Live In Ausgabe Februar 2017


Liebe Leserinnen, liebe Leser,

das fing ja schon mal nicht so berauschend an, oder? Den Start ins neue Jahr mussten die LIVE IN - Leser erst mal ohne Januarausgabe bestreiten. Und wurden daher aufgrund unserer kleinen Winterpause nicht mit den besten Empfehlungen auf dem Veranstaltungssektor versorgt. Wie ging’s Euch damit? Uns ehrlich gesagt auch nicht besonders gut.

Denn zum durchwachsenen Gefühl im Januar kommt, dass zwar nach dem letzten Jahr die einhellige Meinung zu sein scheint, 2017 könne nur besser werden, aber was heißt das schon? Denn von zahlreichen Stimmen im Netz wird dem noch jungen Jahr prognostiziert, ein „Jahr des Hasses“ zu werden. Grund dafür sind die steigende Zahl von Hasskommentaren im Internet und die Anfeindungen rechtspopulistischer Gruppen. 

Die Kommentarfunktion in den sozialen Netzwerken hat zu einer regelrechten Verrohung der Gesellschaft geführt, so scheint es. Hemmungs- und zügellos wird da drauf los kommentiert, ohne Rücksicht auf die virale Wirkung (hier kann man wohl wirklich von einem Virus sprechen) oder sich beim Schreiben Gedanken darüber zu machen, dass es immer noch um Menschen geht - egal welches Amt sie bekleiden oder welcher Randgruppe sie zugerechnet werden.

Aber muss man da mitmachen? – Wie kann man diesem Trend entgegentreten? 
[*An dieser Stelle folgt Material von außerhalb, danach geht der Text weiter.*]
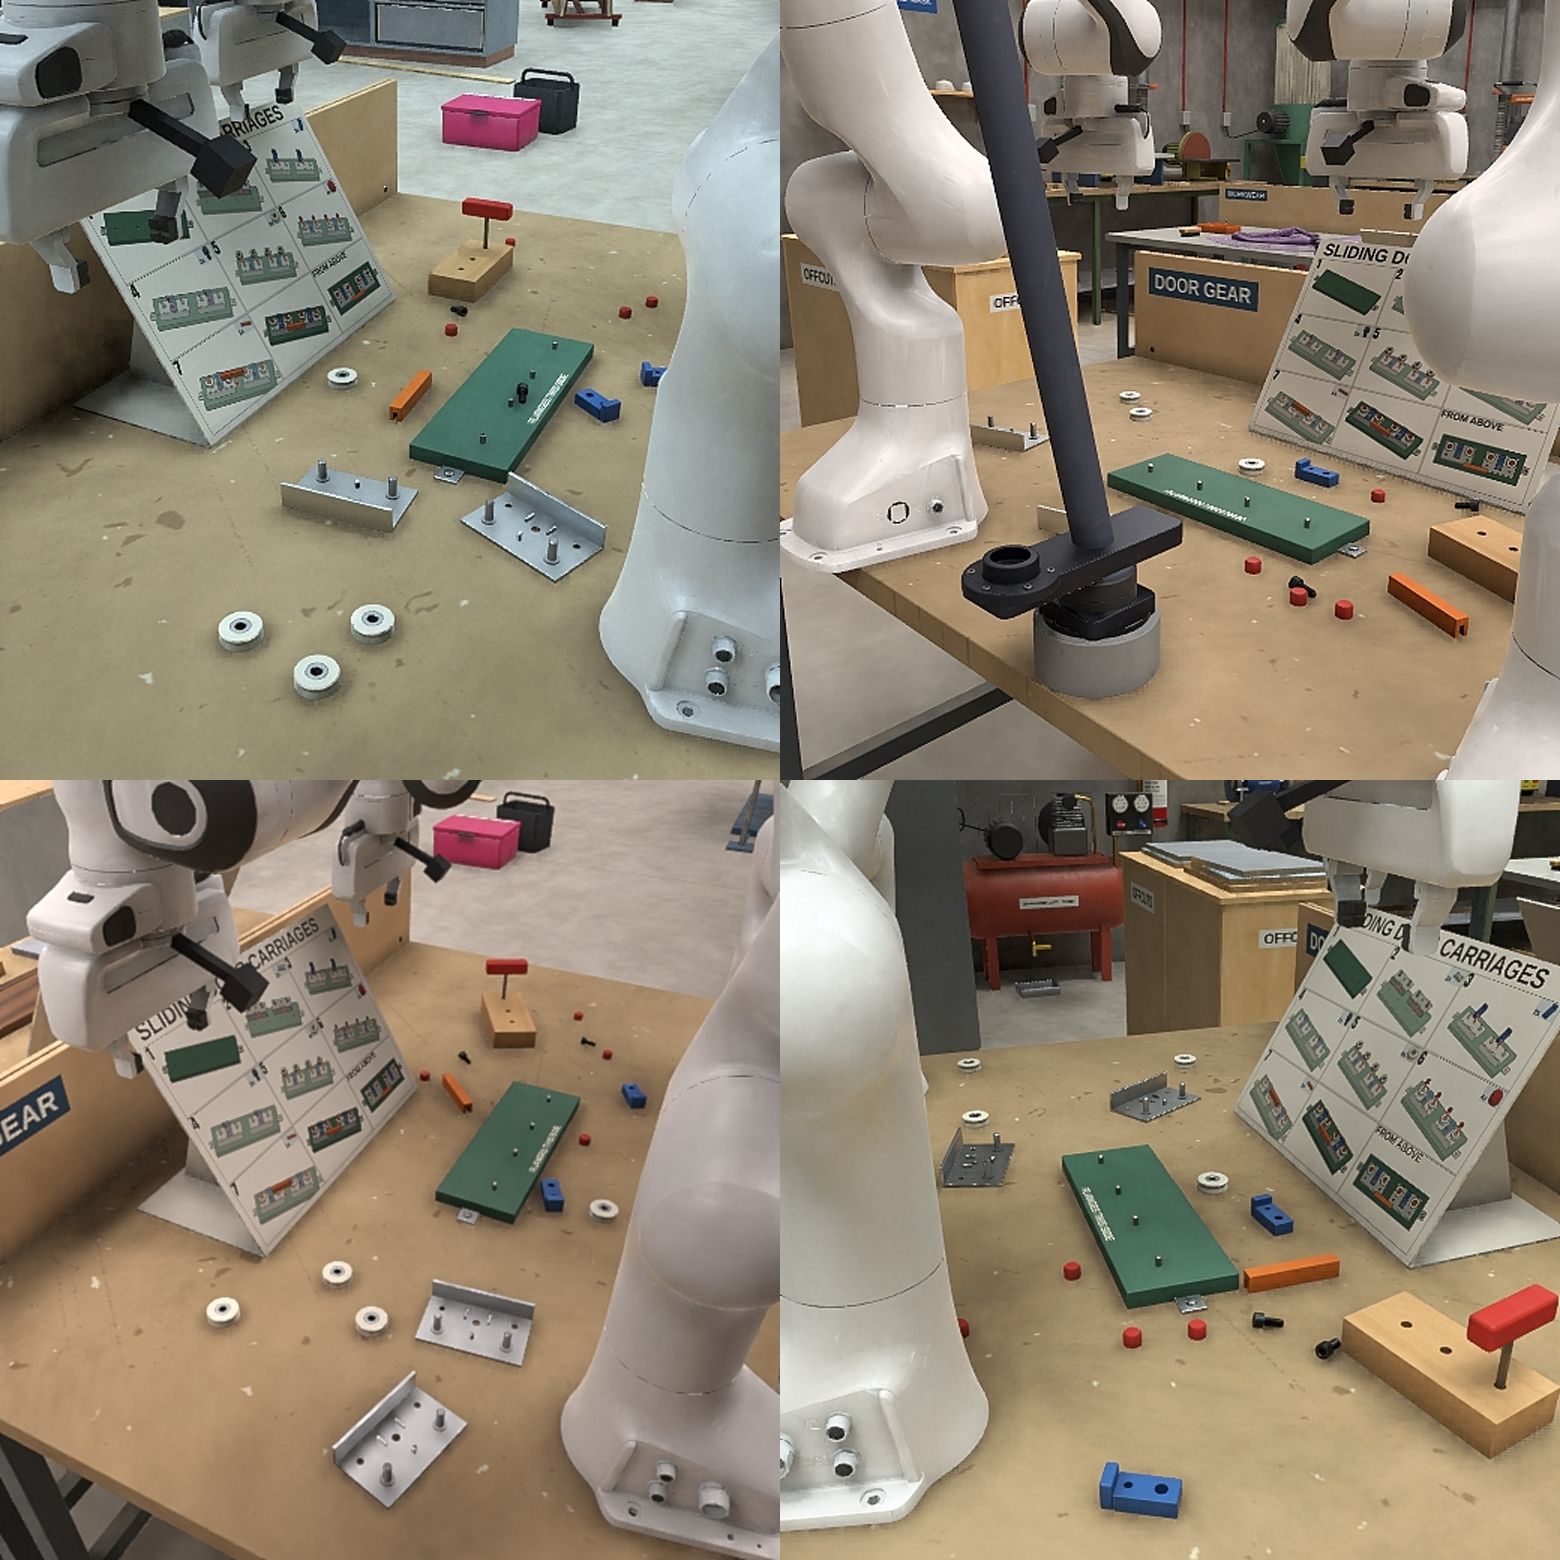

Vielleicht sollten wir mit positiven Statements und lebensbejahenden Beiträgen die Hetzparolen bekämpfen. Die Kommentarfunktion als solche ist ja erst einmal neutral. Es steht also jedem frei, in den entsprechenden Portalen und Netzwerken eine angemessene Gesprächkultur zu pflegen und hochzuhalten. Damit die Rede- und Meinungsfreiheit ein Segen für die Gesellschaft bleibt. Und kein Fluch. Außerdem schadet es sicher nicht, hin und wieder von den schönen Seiten des Lebens zu berichten. Die gibt es ja auch noch. 

Vielleicht nimmt man diesem Ort des Austauschs aber einfach etwas Bedeutung durch nicht-mitmachen. Und erlebt stattdessen lieber im direkten Austausch mit anderen Menschen etwas. Etwas Einzigartiges, woran man sich gern erinnert, von dem man erzählen kann und das gemeinsam mehr Spaß macht. Erlebnisse, die einen nicht unbedingt karrieretechnisch weiterbringen müssen. Aber bei denen man seine Zeit genossen hat. Denn das ist das Leben. Und das findet immer noch außerhalb des Netzes statt.

Dafür haben wir Allgäuer im Februar wieder reichlich Gelegenheit bei vielen Konzerten, im Nachtleben, kulturellen Events und natürlich im Fasching, der der Fastenzeit vorausgeht.

Bevor wir uns aber in Enthaltsamkeit üben, um die Kalorien der verzehrten gefüllten Krapfen wieder zu verlieren, freuen wir uns auf viel Musik und visuelle Eindrücke und vielleicht sehen wir ja den ein oder anderen von Euch auf der Piste.